Why does the score (accumulated reward) goes down during the exploitation phase in this Deep Q-Learning model?

Question

I'm having a hard time trying to make a Deep Q-Learning agent find the optimal policy. This is how my current model looks like in TensorFlow:

model = Sequential()

model.add(Dense(units=32, activation="relu", input_dim=self.env.state.size)),
model.add(Dense(units=self.env.allActionsKeys.size, activation="softmax"))

model.compile(loss="mse", optimizer=Adam(lr=0.00075), metrics=['accuracy'])

For the problem I'm working on at the moment 'self.env.state.size' is equal 6, and the number of possible actions ('self.env.allActionsKeys.size') is 30.

The input vector consists of bits, each of them with different ranges (not too different in this problem though). The range of 2 bits is [0,3], for other 2 [0,2] and for the remaining [0,1]. Please, note that this is supposed to be a simple problem, I'm also aiming for more complicated ones where the input size would be 15 for instance and the ranges can differ a bit more than that ([0,15], [0,3],...).

This is how my train method looks like:

def train(self, terminal_state):
    if len(self.replay_memory) < MIN_REPLAY_MEMORY_SIZE:
        return

    # Get MINIBATCH_SIZE random samples from replay_memory
    minibatch = random.sample(self.replay_memory, MINIBATCH_SIZE)

    # Transition: (current_state, action, reward, normalized_next_state, next_state, done)

    current_states = np.array([transition[0] for transition in minibatch])
    current_qs_minibatch = self.model.predict(current_states, batch_size=MINIBATCH_SIZE, use_multiprocessing=True)

    next_states = np.array([transition[3] for transition in minibatch])
    next_qs_minibatch = self.model.predict(next_states, batch_size=MINIBATCH_SIZE, use_multiprocessing=True)

    env_get_legal_actions = self.env.get_legal_actions
    np_max = np.max

    X = []
    y = []

    for index, (current_state, action, reward, normalized_next_state, next_state, done) in enumerate(minibatch):
        if not done:
            legalActionsIds = env_get_legal_actions(next_state)
            max_next_q = np_max(next_qs_minibatch[index][legalActionsIds])

            new_q = reward + DISCOUNT * max_next_q
        else:
            new_q = reward

        current_qs = current_qs_minibatch[index].copy()
        current_qs[action] = new_q

        X.append(current_state)
        y.append(current_qs)

    self.model.fit(np.array(X), np.array(y), batch_size=MINIBATCH_SIZE, verbose=0, shuffle=False)

where DISCOUNT = 0.99 and MINIBATCH_SIZE = 64

I read that it's recommended to normalized the input vector so I tested 2 different attribute normalization methods: min-max norm. and z-score norm. And, since the value ranges don't differ that much I also tested without normalization. None of these methods proved to be better than the others.

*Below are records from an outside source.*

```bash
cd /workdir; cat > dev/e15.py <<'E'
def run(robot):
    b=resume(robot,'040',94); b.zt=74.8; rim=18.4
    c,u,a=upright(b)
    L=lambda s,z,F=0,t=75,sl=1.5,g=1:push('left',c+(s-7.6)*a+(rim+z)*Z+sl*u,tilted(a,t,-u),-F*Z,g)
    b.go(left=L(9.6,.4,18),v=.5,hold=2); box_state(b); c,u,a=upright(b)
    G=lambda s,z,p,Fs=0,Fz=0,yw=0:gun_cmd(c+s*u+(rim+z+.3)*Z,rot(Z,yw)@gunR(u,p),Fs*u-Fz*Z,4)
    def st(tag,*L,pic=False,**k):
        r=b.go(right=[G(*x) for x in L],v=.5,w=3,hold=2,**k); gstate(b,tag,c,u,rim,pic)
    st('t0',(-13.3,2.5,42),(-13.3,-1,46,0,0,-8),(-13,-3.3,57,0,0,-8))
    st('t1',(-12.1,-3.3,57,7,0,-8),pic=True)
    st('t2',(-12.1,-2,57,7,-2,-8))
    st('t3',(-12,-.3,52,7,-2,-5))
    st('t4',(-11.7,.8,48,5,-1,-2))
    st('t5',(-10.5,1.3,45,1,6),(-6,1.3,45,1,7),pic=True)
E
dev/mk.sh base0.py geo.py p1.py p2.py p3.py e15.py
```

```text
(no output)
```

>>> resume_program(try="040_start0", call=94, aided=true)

What happens is that at the beginning, during the exploration phase, the score gets better over time which means the model is learning something, but then, during the exploitation phase, when the epsilon value is low and the agent takes most of the actions greedly, the score decreases drastically meaning that it actually didn't learn anything good.

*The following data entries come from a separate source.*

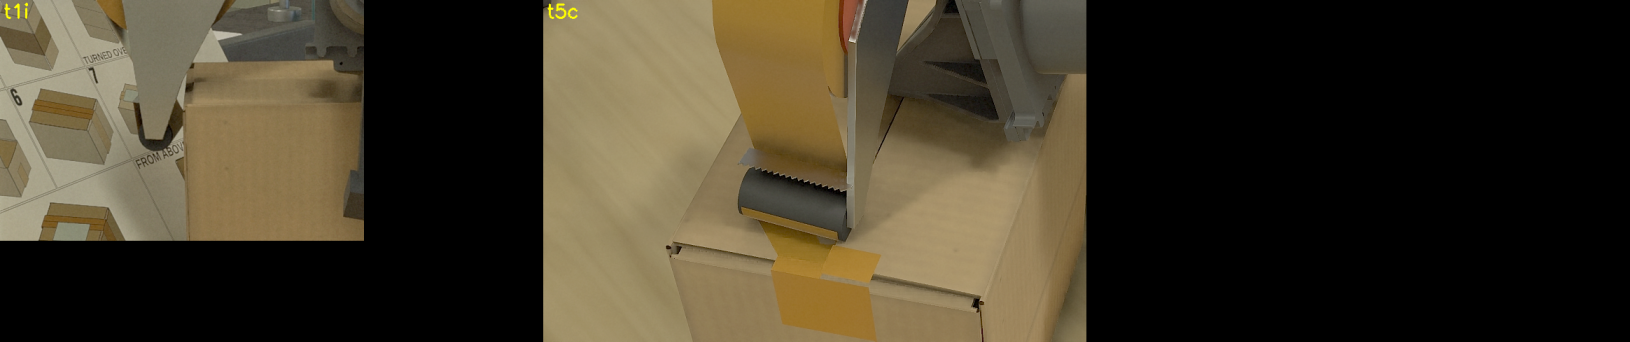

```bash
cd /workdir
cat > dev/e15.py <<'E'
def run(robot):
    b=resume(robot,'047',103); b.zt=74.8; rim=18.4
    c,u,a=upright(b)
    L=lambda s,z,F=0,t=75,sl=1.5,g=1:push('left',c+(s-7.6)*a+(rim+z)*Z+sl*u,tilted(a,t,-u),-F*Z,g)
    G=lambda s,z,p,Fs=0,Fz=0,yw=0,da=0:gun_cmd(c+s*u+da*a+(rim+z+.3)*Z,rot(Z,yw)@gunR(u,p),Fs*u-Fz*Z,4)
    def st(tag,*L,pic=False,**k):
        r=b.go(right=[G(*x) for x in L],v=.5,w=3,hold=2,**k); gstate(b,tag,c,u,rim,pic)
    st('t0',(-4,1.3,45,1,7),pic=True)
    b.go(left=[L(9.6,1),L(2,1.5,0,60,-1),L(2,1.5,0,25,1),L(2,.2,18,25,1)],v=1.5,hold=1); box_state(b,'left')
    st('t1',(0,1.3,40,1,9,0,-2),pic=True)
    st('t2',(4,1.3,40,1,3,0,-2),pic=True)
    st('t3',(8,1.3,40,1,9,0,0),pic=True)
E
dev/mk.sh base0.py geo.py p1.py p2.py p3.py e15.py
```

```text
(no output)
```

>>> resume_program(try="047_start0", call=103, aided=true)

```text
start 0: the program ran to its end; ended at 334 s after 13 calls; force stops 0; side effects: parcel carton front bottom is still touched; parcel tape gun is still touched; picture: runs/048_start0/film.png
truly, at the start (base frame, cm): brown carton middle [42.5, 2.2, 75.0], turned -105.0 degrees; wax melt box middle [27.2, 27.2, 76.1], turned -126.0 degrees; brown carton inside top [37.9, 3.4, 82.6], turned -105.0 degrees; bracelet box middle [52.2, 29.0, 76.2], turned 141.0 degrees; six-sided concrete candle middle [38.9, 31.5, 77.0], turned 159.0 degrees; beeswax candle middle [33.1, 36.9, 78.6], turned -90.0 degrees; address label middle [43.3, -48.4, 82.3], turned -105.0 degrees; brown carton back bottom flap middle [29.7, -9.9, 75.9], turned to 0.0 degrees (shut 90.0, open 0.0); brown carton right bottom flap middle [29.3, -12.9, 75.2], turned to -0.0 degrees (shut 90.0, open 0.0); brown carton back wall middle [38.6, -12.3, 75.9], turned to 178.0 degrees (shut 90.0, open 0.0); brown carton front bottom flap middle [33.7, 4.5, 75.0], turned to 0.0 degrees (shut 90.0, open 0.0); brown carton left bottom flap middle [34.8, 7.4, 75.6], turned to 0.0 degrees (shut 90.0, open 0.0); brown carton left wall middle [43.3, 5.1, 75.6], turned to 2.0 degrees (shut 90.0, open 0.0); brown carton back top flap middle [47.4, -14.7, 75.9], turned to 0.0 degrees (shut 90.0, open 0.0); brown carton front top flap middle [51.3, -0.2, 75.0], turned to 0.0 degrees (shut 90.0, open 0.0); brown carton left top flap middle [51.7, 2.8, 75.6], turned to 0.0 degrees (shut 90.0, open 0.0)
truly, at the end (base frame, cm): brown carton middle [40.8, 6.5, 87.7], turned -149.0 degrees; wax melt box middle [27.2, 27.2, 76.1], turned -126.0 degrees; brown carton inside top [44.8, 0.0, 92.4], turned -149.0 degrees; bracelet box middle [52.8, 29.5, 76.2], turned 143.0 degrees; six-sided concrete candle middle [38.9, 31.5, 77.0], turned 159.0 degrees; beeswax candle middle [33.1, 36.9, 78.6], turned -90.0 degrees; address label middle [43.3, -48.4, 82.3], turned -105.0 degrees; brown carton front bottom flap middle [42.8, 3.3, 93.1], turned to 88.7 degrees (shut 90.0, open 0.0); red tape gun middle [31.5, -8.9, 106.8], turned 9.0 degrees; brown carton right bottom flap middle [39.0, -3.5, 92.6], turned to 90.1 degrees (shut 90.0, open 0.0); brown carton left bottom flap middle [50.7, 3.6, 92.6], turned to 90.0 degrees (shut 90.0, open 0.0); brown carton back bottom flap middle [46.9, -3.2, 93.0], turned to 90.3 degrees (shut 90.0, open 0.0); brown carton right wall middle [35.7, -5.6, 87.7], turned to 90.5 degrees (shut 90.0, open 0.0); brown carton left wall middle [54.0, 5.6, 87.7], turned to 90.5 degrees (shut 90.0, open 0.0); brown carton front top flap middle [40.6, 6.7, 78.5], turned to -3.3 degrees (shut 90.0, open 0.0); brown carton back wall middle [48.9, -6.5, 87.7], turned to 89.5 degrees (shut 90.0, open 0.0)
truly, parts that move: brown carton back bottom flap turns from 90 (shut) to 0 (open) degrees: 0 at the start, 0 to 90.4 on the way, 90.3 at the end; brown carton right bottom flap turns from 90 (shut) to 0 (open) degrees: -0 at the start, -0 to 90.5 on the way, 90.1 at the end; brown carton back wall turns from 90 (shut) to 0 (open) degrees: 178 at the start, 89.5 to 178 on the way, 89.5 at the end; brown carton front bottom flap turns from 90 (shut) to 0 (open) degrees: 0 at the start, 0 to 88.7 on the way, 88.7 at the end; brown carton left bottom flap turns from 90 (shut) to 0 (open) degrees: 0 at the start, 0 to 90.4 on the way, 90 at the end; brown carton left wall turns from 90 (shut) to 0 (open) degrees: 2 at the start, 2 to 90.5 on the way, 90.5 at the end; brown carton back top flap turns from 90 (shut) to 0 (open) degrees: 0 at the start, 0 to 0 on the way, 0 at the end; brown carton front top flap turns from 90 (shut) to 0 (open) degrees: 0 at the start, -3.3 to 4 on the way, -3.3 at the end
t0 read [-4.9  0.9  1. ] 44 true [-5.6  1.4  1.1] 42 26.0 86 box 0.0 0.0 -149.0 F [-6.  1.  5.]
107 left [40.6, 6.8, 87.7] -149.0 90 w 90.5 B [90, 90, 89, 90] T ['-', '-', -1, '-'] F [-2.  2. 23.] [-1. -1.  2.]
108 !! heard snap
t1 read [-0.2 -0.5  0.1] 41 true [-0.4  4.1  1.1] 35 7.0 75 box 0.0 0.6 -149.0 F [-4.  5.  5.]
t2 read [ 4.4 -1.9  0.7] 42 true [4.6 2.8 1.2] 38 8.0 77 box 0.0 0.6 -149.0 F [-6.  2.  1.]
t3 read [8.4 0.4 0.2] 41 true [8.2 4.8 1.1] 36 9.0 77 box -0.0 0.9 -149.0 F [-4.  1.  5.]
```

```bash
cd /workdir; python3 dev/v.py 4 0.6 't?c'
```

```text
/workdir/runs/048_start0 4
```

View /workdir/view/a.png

This is my Deep Q-Learning algorithm:

epsilon = 1

for episode in range(1, EPISODES+1):
    episode_reward = 0
    step = 0
    done = False
    current_state = env_reset()

    while not done:
        normalized_current_state = env_normalize(current_state)

        if np_random_number() > epsilon:  # Take legal action greedily
            actionsQValues = agent_get_qs(normalized_current_state)
            legalActionsIds = env_get_legal_actions(current_state)
            # Make the argmax selection among the legal actions
            action = legalActionsIds[np_argmax(actionsQValues[legalActionsIds])]
        else:  # Take random legal action
            action = env_sample()

        new_state, reward, done = env_step(action)

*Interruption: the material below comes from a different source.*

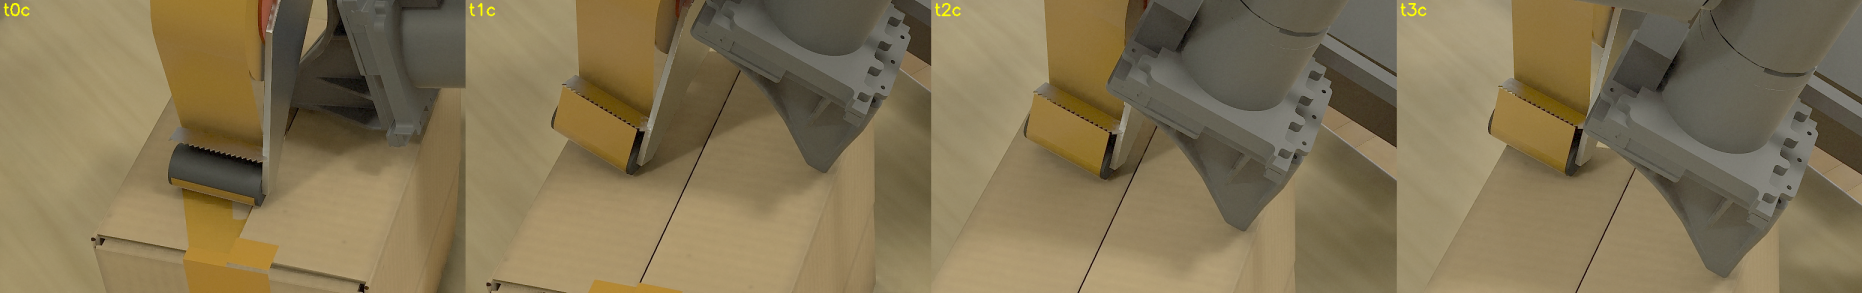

        episode_reward += reward

        agent_update_replay_memory((normalized_current_state, action, reward, env_normalize(new_state), new_state, done))
        agent_train(done)

        current_state = new_state
        step += 1

    # Decay epsilon
    if epsilon > MIN_EPSILON:
        epsilon *= EPSILON_DECAY

where EPISODES = 4000 and EPSILON_DECAY = 0.9995.

I played around with all these hyper-parameters but the results are very similar. I don't know what else to try. Am I doing something wrong with normalization? Is there any other normalization method that is more recommended? Could the problem be in my neural network model that is not good enough?

I think it shouldn't be this difficult to make it work for a problem such simple as this one with an input size of 6, an output layer of 30 nodes and a hidden layer of 32.

Note that for the same problem I used a different representation of the state using a binary array of size 14 and it works fine with the same hyper-parameters. What might be the problem then when I use this other representation?

Answer 1

I discovered there was something wrong with the model implementation. The activation function should not be softmax but linear . At least, in my case it works much better this way.